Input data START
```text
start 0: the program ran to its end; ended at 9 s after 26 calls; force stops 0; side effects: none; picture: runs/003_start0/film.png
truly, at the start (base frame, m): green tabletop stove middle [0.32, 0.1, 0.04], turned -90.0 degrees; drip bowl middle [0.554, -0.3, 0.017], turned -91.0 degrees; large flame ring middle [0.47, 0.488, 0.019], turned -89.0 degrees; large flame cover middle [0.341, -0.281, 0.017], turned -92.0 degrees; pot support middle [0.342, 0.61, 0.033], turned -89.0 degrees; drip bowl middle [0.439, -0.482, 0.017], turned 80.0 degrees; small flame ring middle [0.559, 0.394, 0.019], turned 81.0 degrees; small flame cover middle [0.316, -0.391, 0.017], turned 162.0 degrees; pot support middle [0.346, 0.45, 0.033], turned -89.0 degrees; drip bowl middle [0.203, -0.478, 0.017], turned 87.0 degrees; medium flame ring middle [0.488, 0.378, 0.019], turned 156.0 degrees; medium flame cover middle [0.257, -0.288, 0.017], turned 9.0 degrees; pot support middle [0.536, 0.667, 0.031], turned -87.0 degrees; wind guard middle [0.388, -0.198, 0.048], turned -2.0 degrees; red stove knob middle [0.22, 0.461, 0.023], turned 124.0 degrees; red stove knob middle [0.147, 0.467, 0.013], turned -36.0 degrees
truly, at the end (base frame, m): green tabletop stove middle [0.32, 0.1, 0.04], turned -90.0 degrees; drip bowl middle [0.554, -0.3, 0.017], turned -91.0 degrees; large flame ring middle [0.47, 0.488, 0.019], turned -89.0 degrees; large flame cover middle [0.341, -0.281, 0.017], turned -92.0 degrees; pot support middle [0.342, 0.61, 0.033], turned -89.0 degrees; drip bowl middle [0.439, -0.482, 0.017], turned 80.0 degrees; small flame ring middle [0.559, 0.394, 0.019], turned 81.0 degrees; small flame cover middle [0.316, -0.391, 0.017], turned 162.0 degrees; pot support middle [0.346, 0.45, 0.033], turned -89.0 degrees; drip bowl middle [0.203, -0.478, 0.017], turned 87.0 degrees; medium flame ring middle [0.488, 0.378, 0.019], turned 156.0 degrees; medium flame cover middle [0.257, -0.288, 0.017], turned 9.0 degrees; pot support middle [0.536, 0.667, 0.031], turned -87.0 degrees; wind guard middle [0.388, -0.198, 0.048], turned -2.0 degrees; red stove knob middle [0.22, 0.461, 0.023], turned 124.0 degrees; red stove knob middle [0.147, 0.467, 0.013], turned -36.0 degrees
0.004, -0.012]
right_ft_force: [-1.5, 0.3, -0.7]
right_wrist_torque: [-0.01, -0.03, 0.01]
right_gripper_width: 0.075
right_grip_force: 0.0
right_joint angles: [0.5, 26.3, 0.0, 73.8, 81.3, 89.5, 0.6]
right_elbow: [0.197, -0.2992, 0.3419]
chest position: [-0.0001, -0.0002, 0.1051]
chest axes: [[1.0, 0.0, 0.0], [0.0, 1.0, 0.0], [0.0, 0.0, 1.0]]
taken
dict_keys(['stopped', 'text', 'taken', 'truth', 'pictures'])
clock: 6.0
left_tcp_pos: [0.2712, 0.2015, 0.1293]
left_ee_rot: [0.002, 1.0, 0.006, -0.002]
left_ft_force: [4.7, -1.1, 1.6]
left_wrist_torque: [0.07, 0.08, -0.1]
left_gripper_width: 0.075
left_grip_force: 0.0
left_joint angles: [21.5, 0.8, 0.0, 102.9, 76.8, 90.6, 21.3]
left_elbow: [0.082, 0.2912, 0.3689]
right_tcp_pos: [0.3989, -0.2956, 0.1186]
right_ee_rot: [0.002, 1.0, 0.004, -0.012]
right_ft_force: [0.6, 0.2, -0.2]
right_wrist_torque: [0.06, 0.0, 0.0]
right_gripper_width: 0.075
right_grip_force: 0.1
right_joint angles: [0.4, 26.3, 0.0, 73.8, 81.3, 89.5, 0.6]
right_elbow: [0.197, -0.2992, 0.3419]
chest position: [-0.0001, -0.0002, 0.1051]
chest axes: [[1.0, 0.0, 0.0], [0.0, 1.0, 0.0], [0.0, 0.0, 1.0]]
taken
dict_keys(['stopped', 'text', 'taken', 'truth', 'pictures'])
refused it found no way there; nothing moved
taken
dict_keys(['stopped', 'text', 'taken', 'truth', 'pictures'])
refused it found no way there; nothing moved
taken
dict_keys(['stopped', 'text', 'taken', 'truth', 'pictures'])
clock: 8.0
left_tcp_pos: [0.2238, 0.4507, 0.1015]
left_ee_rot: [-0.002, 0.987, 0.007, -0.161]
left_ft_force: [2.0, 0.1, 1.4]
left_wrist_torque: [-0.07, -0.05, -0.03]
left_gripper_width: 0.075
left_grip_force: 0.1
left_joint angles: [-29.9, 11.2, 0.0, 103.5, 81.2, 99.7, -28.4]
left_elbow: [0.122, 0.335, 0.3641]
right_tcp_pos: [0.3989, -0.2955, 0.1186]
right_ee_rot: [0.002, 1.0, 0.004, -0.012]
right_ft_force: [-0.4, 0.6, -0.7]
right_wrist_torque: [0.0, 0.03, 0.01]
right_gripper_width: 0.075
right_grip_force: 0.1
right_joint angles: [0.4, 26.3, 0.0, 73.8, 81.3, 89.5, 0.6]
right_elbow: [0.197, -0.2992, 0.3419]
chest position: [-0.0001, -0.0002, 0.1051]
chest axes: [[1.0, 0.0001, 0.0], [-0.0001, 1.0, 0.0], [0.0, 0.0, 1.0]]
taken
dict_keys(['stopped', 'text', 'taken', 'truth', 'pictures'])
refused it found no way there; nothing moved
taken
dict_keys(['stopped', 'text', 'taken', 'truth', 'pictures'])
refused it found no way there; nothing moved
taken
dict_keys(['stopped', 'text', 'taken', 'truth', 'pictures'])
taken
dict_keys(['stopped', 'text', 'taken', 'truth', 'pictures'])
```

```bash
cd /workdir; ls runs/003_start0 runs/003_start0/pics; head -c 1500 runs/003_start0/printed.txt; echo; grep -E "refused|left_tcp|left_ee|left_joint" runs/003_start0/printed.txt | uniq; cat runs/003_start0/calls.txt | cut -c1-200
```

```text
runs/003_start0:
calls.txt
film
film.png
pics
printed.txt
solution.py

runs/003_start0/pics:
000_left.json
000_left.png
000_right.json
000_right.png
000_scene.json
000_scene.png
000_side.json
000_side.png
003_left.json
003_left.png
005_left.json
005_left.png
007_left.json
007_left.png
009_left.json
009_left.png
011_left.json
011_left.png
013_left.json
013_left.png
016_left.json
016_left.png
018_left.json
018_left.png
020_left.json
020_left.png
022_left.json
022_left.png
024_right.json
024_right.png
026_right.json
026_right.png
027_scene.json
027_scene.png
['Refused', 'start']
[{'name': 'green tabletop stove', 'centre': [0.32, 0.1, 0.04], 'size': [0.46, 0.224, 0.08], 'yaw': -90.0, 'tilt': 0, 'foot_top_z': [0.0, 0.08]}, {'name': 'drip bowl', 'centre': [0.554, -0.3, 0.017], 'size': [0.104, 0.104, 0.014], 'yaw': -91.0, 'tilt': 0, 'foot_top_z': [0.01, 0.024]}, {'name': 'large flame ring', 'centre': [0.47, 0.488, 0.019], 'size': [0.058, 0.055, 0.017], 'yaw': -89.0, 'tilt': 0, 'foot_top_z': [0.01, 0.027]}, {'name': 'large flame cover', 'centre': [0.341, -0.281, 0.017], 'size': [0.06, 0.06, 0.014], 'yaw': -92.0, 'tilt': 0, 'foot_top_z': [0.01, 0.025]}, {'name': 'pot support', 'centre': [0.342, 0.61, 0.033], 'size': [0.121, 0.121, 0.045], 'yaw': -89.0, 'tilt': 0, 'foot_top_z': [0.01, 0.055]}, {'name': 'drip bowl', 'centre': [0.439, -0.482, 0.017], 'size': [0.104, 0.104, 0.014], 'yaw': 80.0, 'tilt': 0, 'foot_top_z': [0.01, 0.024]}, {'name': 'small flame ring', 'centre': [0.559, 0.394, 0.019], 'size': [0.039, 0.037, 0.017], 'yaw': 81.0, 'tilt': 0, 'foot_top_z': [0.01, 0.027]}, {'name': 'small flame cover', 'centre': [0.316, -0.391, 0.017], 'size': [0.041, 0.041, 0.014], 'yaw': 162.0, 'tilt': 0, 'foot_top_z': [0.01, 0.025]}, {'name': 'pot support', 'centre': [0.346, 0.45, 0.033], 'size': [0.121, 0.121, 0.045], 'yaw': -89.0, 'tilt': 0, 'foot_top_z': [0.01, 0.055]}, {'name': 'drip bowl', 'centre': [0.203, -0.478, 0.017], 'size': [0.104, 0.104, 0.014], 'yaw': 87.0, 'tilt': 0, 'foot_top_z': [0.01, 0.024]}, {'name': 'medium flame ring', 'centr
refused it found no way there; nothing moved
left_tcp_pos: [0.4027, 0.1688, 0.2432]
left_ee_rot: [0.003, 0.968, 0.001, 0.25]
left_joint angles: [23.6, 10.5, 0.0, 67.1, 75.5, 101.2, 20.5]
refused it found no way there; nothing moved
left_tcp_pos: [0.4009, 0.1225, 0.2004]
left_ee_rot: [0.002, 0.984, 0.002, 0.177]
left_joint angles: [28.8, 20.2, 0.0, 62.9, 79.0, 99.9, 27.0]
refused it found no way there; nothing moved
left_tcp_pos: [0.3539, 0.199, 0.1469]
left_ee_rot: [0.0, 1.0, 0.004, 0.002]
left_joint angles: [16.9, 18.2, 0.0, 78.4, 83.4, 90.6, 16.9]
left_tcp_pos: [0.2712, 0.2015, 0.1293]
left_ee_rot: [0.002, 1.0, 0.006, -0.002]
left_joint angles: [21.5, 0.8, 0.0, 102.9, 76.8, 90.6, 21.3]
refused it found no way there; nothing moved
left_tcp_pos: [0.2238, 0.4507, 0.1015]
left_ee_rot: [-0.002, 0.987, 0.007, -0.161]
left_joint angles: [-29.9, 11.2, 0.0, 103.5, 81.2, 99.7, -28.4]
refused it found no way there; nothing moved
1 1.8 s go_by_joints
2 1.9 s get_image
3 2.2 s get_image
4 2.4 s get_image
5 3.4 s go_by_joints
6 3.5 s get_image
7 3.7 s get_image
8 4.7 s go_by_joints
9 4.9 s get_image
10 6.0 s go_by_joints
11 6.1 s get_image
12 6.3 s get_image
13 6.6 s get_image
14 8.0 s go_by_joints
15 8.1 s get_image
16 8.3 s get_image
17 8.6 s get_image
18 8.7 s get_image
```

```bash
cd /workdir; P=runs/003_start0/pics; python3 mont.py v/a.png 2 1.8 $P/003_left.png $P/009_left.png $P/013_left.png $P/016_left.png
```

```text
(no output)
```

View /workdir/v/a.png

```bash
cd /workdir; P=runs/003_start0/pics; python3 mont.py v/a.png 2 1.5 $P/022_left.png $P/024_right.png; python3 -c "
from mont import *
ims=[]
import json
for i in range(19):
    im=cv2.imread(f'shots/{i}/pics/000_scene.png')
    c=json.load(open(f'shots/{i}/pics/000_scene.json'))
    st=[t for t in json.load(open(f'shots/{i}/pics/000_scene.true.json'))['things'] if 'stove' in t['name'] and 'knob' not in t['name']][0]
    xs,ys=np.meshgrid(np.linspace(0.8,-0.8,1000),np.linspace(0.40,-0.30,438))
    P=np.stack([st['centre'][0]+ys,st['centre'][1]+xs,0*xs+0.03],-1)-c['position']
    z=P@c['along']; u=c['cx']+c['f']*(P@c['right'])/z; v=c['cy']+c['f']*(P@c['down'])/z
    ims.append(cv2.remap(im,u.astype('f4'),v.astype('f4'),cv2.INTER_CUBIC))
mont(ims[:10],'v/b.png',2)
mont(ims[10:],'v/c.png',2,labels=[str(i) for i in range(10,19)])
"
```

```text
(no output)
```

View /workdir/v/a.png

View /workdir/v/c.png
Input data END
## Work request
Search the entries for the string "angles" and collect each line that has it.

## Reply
right_joint angles: [0.5, 26.3, 0.0, 73.8, 81.3, 89.5, 0.6]
left_joint angles: [21.5, 0.8, 0.0, 102.9, 76.8, 90.6, 21.3]
right_joint angles: [0.4, 26.3, 0.0, 73.8, 81.3, 89.5, 0.6]
left_joint angles: [-29.9, 11.2, 0.0, 103.5, 81.2, 99.7, -28.4]
right_joint angles: [0.4, 26.3, 0.0, 73.8, 81.3, 89.5, 0.6]
left_joint angles: [23.6, 10.5, 0.0, 67.1, 75.5, 101.2, 20.5]
left_joint angles: [28.8, 20.2, 0.0, 62.9, 79.0, 99.9, 27.0]
left_joint angles: [16.9, 18.2, 0.0, 78.4, 83.4, 90.6, 16.9]
left_joint angles: [21.5, 0.8, 0.0, 102.9, 76.8, 90.6, 21.3]
left_joint angles: [-29.9, 11.2, 0.0, 103.5, 81.2, 99.7, -28.4]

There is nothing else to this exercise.